Program Leadership

Christopher Chen, M.D./Ph.D., Prof. of BME, Director of Biological Design Center. Dr. Chen’s research is focused on understanding how coordinated assembly of cells can lead to functional tissue structures. The Chen lab is using synthetic biology approaches to study and control transcription and signaling pathways as a means to gain insights into these mechanisms.

Pankaj Mehta, Ph.D., Assoc. Prof. of Physics. Dr. Mehta is interested in understanding how large-scale, collective behaviors observed in biological systems emerge from the interaction of many individual molecular elements, and how these interactions allow cells to perform complex computations in response to environmental cues. Dr. Mehta is leveraging his expertise at the interface of theoretical physics and biology to help design and understand synthetic biological systems.

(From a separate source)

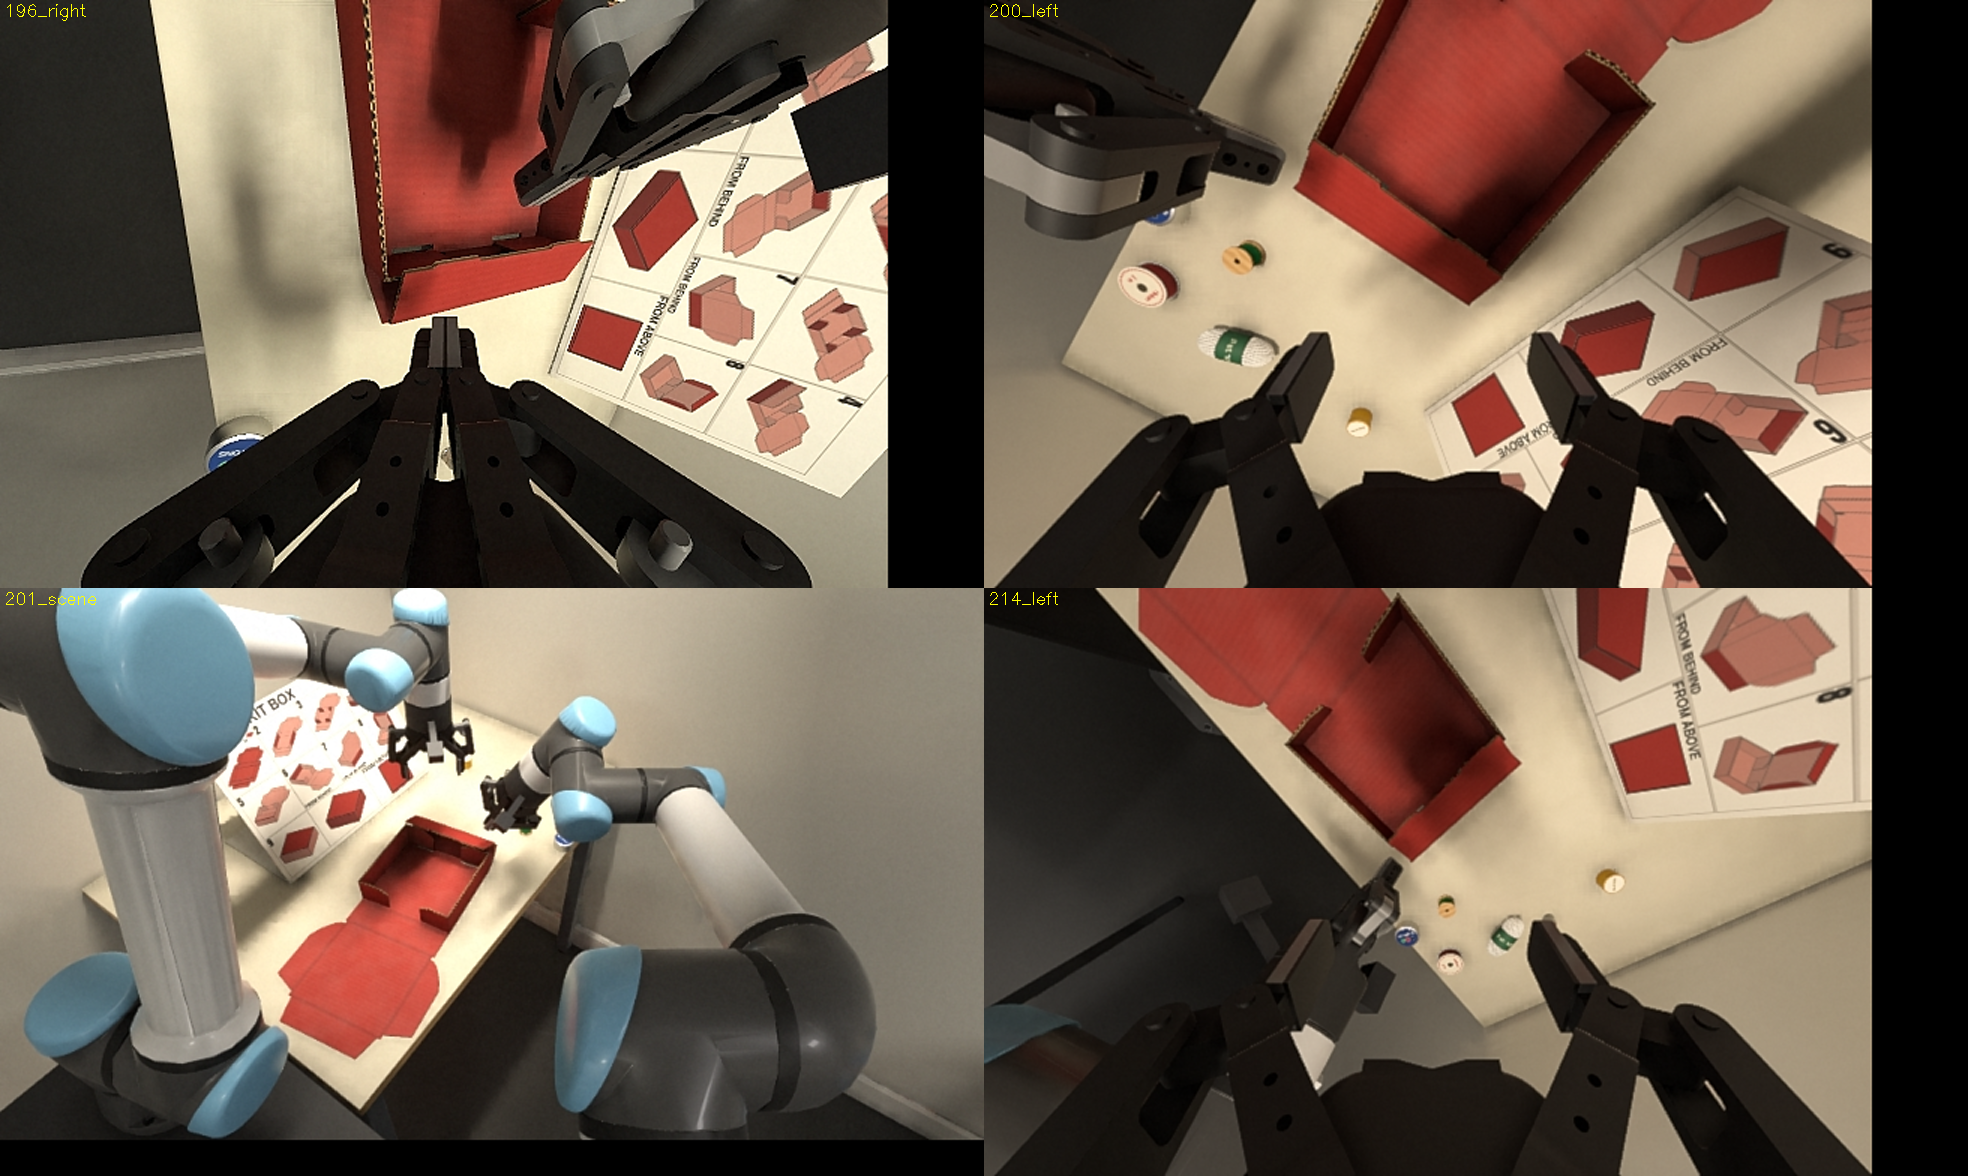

Zeba Wunderlich, Ph.D., Assoc. Prof. of Biology. The Wunderlich lab is interested in understanding how a gene regulatory network’s tasks influence its architecture, robustness, and evolvability. To probe these questions, the lab uses two model systems: the Drosophila early embryonic patterning system and the Drosophila innate immune response. In both systems, we pair imaging-based and genomic measurements of gene expression with statistical and physically based computational models to explore questions of gene regulatory network function. We exploit naturally occurring sequence variation between individuals and species as a tool to measure how changes in regulatory DNA affect transcriptional regulation.